The summer is never a great time to move jobs in investment banking.
And the financial crisis that has been building throughout August and September has made banks even less eager to load up on expensive new recruits.
Investment bank executives say it is probably too early to start considering widespread job cuts, but they are beginning to look at their cost bases in anticipation of what are likely to be more difficult times than the boom period of 2006 and the first half of 2007.
The first sign of the slowdown will probably come in bankers’ year-end bonuses, which are likely to be down significantly on last year. But if the slump spreads to the rest of the economy, this could just be the beginning of a leaner period.
As a result, most investment bankers are likely to spend the rest of the year nervously watching the markets and wondering when – and at what level – the business will settle down.
That said, while the banking sector has been in crisis, other industrial sectors have been relatively unaffected, raising hopes that activity will not completely fall off a cliff.
One of the most high-profile moves in recent months has been that of Ken Costa, the veteran UBS investment banker, who moved to Lazard to become chairman of its international operations. He will also run Lazard’s operations alongside William Rucker.
Mr Costa, who has extensive contacts in boardrooms in Britain and across Europe, is, in effect, filling the gap left at Lazard by the departure of Marcus Agius, who became chairman of Barclays, the UK bank. But Lazard also said goodbye to Matthew Jarman, previously a rising star at the independent investment bank, who left to join Morgan Stanley.
Meanwhile, Credit Suisse filled the gap at the top of its Asian operations by poaching Kai Nargolwala, a director of Standard Chartered, to be its chief executive in the region. In London, Credit Suisse also hired Jim Rushton, an investment banker who has focused on the insurance industry, as a managing director in its financial institutions group.
The merry-go-round of bankers with knowledge of Russia continued when David Walker, who specialised in mergers and acquisitions in the country for Deutsche Bank, left to join Citigroup.
In France, Merrill Lynch hired Luc Remont, deputy chief of staff to Thierry Breton, the former finance minister, as a managing director in Paris, in an effort to beef up its relationships with French and other European companies. Mr Breton has joined Rothschild, the independent investment bank, as an adviser.

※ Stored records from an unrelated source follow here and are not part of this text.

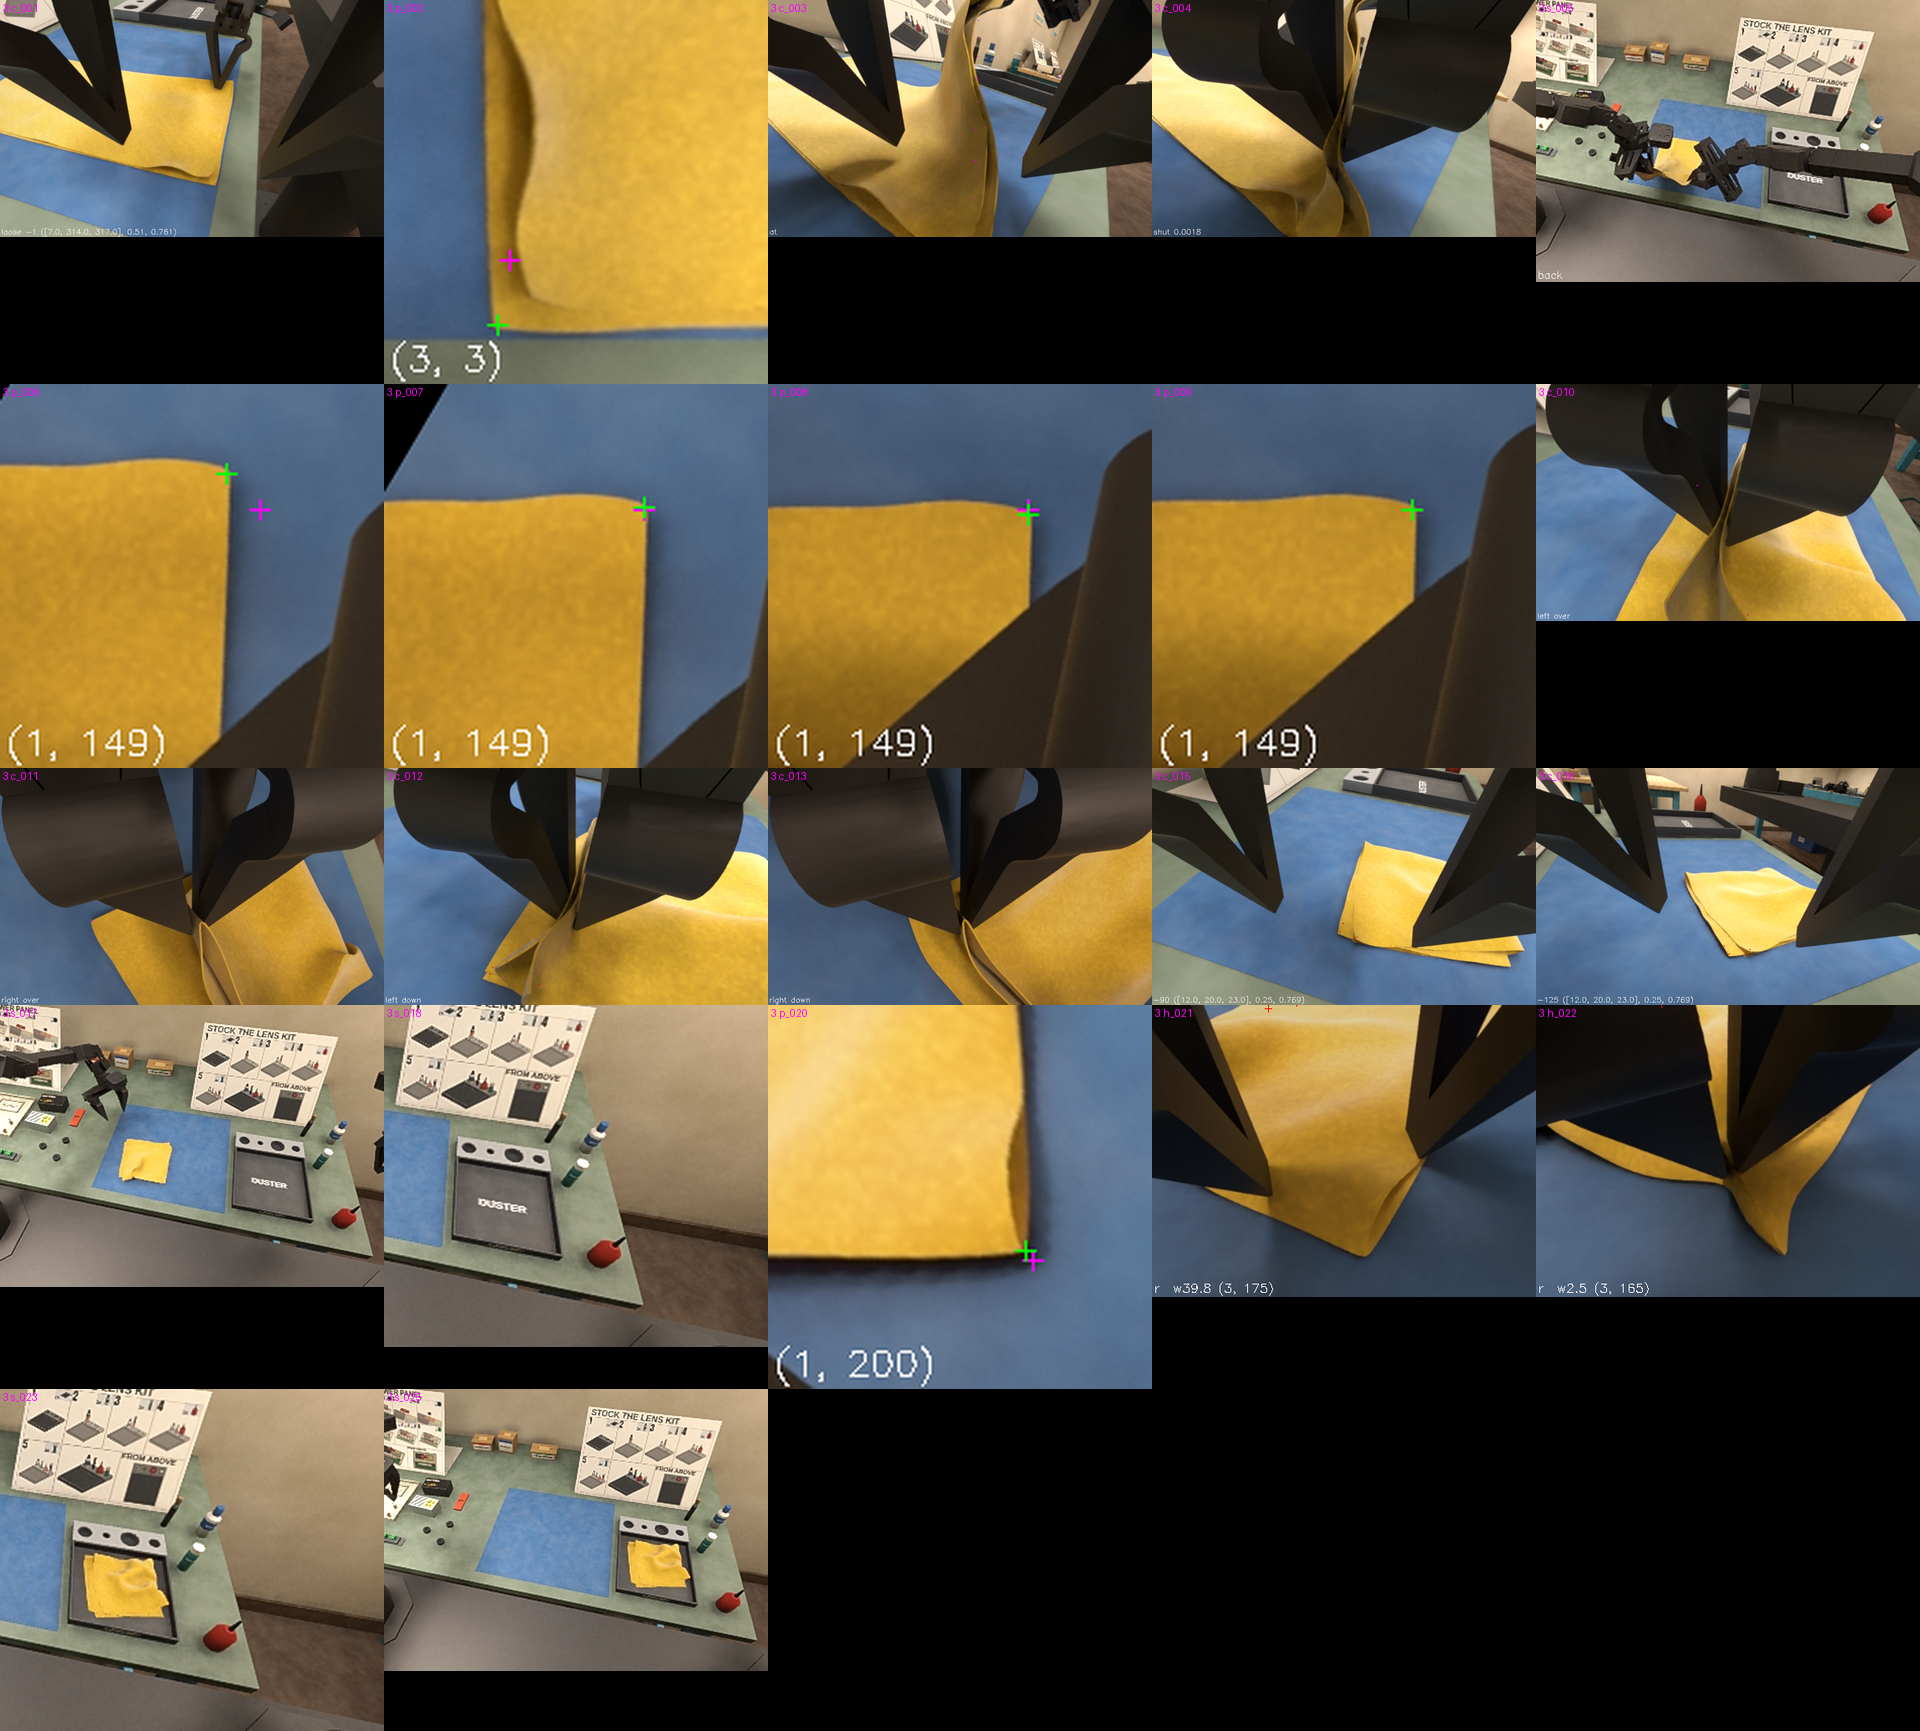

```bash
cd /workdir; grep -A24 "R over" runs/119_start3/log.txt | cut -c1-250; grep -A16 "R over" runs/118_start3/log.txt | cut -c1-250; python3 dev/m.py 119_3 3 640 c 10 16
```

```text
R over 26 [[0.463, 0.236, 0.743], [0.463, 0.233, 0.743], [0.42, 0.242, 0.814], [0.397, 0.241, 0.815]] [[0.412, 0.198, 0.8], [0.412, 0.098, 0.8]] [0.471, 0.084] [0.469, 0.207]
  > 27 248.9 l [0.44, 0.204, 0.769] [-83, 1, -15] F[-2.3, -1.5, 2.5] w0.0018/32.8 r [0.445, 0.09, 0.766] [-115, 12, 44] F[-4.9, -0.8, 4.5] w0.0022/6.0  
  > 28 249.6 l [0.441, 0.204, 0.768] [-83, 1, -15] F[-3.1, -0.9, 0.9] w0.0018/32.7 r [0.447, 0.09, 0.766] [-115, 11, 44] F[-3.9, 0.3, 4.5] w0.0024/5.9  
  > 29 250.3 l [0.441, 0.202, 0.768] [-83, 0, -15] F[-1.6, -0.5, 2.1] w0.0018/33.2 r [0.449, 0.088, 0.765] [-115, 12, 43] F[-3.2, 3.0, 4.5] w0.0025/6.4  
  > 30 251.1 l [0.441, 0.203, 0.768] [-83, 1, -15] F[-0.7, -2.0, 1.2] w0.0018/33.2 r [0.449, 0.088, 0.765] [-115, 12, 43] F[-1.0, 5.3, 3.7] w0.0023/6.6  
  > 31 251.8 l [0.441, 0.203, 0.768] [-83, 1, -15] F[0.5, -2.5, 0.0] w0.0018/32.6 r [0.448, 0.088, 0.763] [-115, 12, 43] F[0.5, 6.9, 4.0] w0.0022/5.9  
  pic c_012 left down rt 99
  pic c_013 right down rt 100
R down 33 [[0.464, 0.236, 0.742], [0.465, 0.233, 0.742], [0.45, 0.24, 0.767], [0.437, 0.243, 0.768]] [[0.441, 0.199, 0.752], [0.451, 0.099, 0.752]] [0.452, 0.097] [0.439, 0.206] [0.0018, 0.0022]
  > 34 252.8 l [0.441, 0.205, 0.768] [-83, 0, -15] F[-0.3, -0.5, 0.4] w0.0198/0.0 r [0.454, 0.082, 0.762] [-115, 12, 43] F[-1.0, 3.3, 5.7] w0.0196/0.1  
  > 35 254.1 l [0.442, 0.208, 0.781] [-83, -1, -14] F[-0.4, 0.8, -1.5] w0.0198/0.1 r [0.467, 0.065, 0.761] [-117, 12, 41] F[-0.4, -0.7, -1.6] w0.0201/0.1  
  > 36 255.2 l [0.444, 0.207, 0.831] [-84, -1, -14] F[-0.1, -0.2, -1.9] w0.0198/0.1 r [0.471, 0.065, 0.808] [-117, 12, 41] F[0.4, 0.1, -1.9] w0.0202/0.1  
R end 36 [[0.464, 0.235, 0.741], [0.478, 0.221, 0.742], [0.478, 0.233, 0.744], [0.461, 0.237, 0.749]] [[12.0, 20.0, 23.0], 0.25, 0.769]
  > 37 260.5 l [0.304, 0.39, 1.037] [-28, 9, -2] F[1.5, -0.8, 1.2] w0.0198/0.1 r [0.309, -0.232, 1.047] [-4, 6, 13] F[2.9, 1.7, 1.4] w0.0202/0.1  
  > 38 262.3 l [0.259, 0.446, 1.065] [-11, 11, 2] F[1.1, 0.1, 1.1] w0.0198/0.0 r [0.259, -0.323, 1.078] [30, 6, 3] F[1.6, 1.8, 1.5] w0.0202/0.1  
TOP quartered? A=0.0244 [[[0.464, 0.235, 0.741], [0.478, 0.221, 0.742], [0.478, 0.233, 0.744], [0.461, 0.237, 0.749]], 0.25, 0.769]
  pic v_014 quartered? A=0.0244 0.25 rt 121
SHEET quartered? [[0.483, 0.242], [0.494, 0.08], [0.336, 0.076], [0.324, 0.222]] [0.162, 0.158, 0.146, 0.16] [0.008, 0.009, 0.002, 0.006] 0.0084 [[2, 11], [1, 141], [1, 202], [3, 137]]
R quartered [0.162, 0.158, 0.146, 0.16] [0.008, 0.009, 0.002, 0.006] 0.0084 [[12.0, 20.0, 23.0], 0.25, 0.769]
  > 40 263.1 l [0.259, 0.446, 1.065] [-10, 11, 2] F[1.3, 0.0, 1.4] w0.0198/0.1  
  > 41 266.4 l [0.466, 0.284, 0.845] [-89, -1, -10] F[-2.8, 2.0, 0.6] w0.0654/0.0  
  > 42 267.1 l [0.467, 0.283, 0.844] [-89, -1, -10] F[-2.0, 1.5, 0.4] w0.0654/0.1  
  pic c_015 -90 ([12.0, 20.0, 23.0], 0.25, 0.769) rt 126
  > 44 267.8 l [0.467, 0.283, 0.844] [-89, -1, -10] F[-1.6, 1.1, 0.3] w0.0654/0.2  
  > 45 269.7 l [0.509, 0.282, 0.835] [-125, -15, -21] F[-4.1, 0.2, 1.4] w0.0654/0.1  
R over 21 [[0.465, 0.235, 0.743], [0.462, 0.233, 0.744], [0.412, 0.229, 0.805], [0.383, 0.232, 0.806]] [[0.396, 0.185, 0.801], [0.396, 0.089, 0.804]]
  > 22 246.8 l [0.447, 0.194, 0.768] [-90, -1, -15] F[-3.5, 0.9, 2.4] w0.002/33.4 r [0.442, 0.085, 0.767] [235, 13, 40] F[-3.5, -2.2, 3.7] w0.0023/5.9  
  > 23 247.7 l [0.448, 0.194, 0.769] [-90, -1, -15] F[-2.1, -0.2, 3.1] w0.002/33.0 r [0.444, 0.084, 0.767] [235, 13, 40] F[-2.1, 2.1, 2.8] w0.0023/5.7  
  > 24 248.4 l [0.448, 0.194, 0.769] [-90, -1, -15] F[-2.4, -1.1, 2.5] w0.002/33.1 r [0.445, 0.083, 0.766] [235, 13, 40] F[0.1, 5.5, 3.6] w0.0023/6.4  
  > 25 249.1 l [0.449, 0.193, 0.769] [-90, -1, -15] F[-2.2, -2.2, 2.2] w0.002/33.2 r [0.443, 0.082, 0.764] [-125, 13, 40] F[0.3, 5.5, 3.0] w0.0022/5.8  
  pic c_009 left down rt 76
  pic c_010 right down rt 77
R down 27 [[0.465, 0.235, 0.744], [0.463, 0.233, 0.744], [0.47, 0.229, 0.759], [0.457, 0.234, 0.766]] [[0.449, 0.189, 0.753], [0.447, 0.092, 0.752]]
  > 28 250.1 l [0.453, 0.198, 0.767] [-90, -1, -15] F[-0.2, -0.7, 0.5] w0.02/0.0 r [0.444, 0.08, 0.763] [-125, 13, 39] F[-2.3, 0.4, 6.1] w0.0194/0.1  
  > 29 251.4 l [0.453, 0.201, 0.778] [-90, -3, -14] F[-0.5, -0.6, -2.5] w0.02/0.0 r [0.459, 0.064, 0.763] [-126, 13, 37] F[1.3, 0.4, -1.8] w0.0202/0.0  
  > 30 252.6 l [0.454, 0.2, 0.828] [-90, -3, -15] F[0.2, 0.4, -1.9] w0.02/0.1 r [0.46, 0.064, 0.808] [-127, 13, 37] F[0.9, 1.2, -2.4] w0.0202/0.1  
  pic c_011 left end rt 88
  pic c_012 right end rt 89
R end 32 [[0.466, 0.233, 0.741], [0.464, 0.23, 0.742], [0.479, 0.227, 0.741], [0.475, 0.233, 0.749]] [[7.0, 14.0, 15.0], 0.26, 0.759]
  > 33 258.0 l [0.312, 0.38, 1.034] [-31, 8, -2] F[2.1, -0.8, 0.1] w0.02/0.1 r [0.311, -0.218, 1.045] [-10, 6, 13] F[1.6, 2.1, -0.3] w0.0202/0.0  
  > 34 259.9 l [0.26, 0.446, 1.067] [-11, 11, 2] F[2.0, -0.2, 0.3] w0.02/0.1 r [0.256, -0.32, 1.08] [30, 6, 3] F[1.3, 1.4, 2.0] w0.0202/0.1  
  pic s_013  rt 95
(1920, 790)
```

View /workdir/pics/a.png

Evercore, the boutique investment bank, beefed up its London operations by poaching Edward Banks, a telecommunications sector banker, from JPMorgan Cazenove and Ian Ferguson, who has worked on aerospace and defence-related deals, from Merrill Lynch.
Even the leveraged finance business, particularly hard hit by the sudden slowdown and the drying up of demand among investors, was not completely moribund. Signalling hope that lending to private equity groups may undergo a revival next year, HSBC hired Tom Cole and Dan Toscano from Deutsche Bank to run its leveraged finance business in the Americas. HSBC also hired Nathalie Blyth, a consumer banker at Deutsche Bank, to strengthen its coverage of the sector in Europe.